The control group I am working with is admittedly small. It’s actually only one person, so far – me. And the time frame is sub-optimal – about a month.

My team and I cut me off from what is technically called “online news industry gossip.” Then we closely monitored my state of mind and contentment metrics. I am happy to report that the preliminary findings, published here for the first time, support all of my preconceived notions: Too much “social” in one’s media consumption, and too much media in general, lowers contentment and heightens irritation.

In the past year, I have encountered more and more people who have sworn off of social media, especially Facebook. They say it makes them feel bad about themselves, more competitive, less accomplished, less perfect than others in their virtual communities.

I don’t use social media for socializing, so I couldn’t abstain for the sake of science.

What I did do was swear off looking at the sites that “cover” the “media” business. I couldn’t eliminate Twitter because I use it for my day job, but I tried not to peak at news business gossip and banter.

Before Web 2.0, the supply of published industry news – and gossip – was limited, as it was in all professions.  A handful of columnists and writers at big publications covered the news business, mostly television news.

These reporters, whose stuff appeared in general interest newspapers and magazines, mostly wrote about the biggest names and the top executives. Their  editors didn’t want stories about lowly producers and beat reporters.  Besides, paper and ink cost money.

That changed, of course, with the explosion of  web sites and social media. Routine promotions and job shuffling were covered like real news and gossip was treated like investigative reporting. The machinations of junior producers, social media editors, mid-level managers and industrious self-promoters were all reported with the same breathless, boosterish silliness. Twitter provided a 24/7 echo chamber.

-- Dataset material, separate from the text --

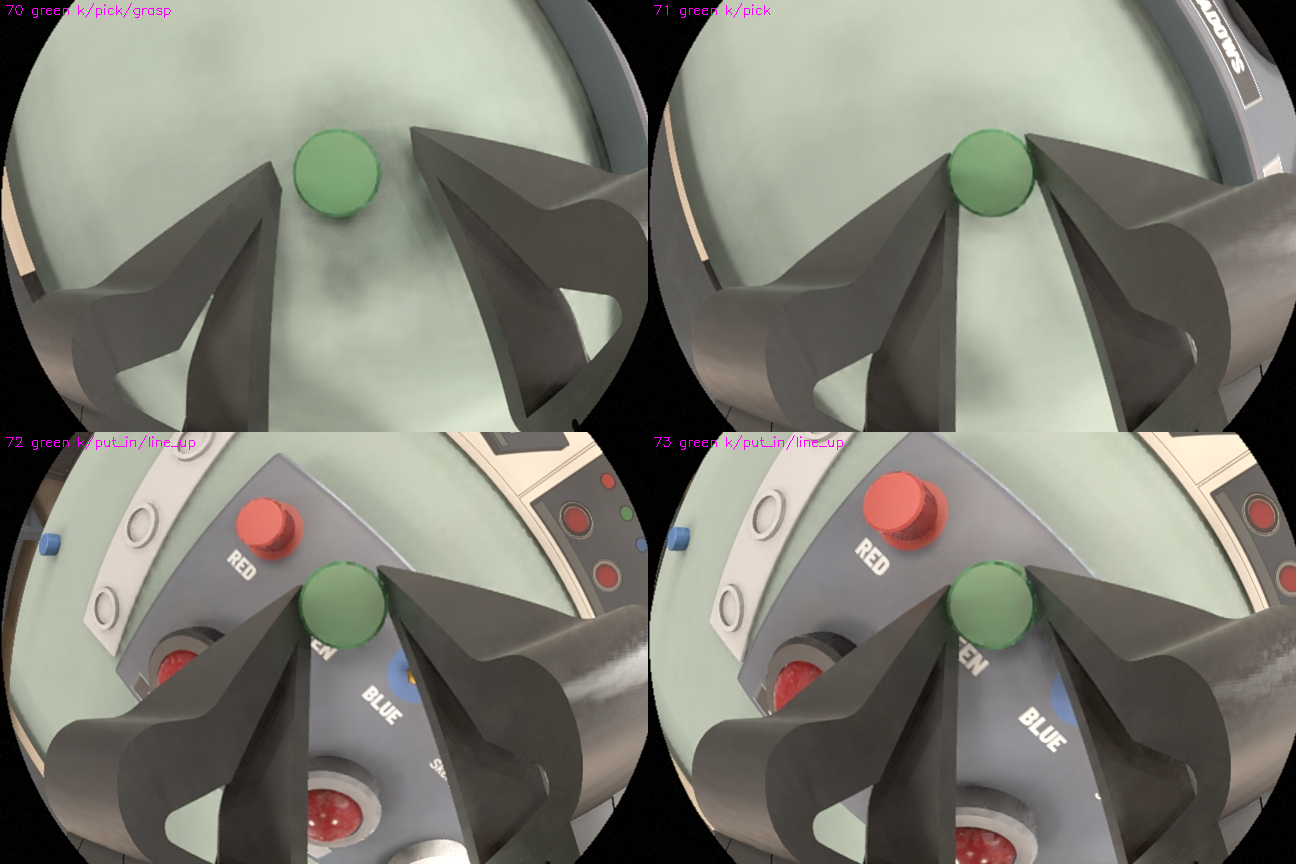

We journalists were captured by the tricks we use on others – the flattery of seeing your name in print. We began to believe that we were kind of famous – and important, like the people we covered. We became more insiders than outsiders.  We are supposed to expose the self-promoters, not master the art.

But it was all fun. Until it wasn’t.

When I had management jobs, I thought it was important to follow all the industry news and gossip. But when I shed my shackles and returned to a writing job last year, I still kept up. And I noticed this incessant stream of bold-faced news was irritating me. I got cranky when I read about an undeserving ex-colleague’s promotion. 

I got mad when the Twitterista’s declared some tiny shred of news to be a SCOOP or mocked some rube that wasn’t as savvy as the rest of the in-crowd. I didn’t need to know so much about my so-called peer-group.

So I went cold turkey. And I feel much better, thank you. 

All this news was just noise. Information clutter. The chronicles of my profession were social, yes, but impersonal, communal but not intimate. I found it alienating. I haven’t missed it. I am in recovery and I’m sharing.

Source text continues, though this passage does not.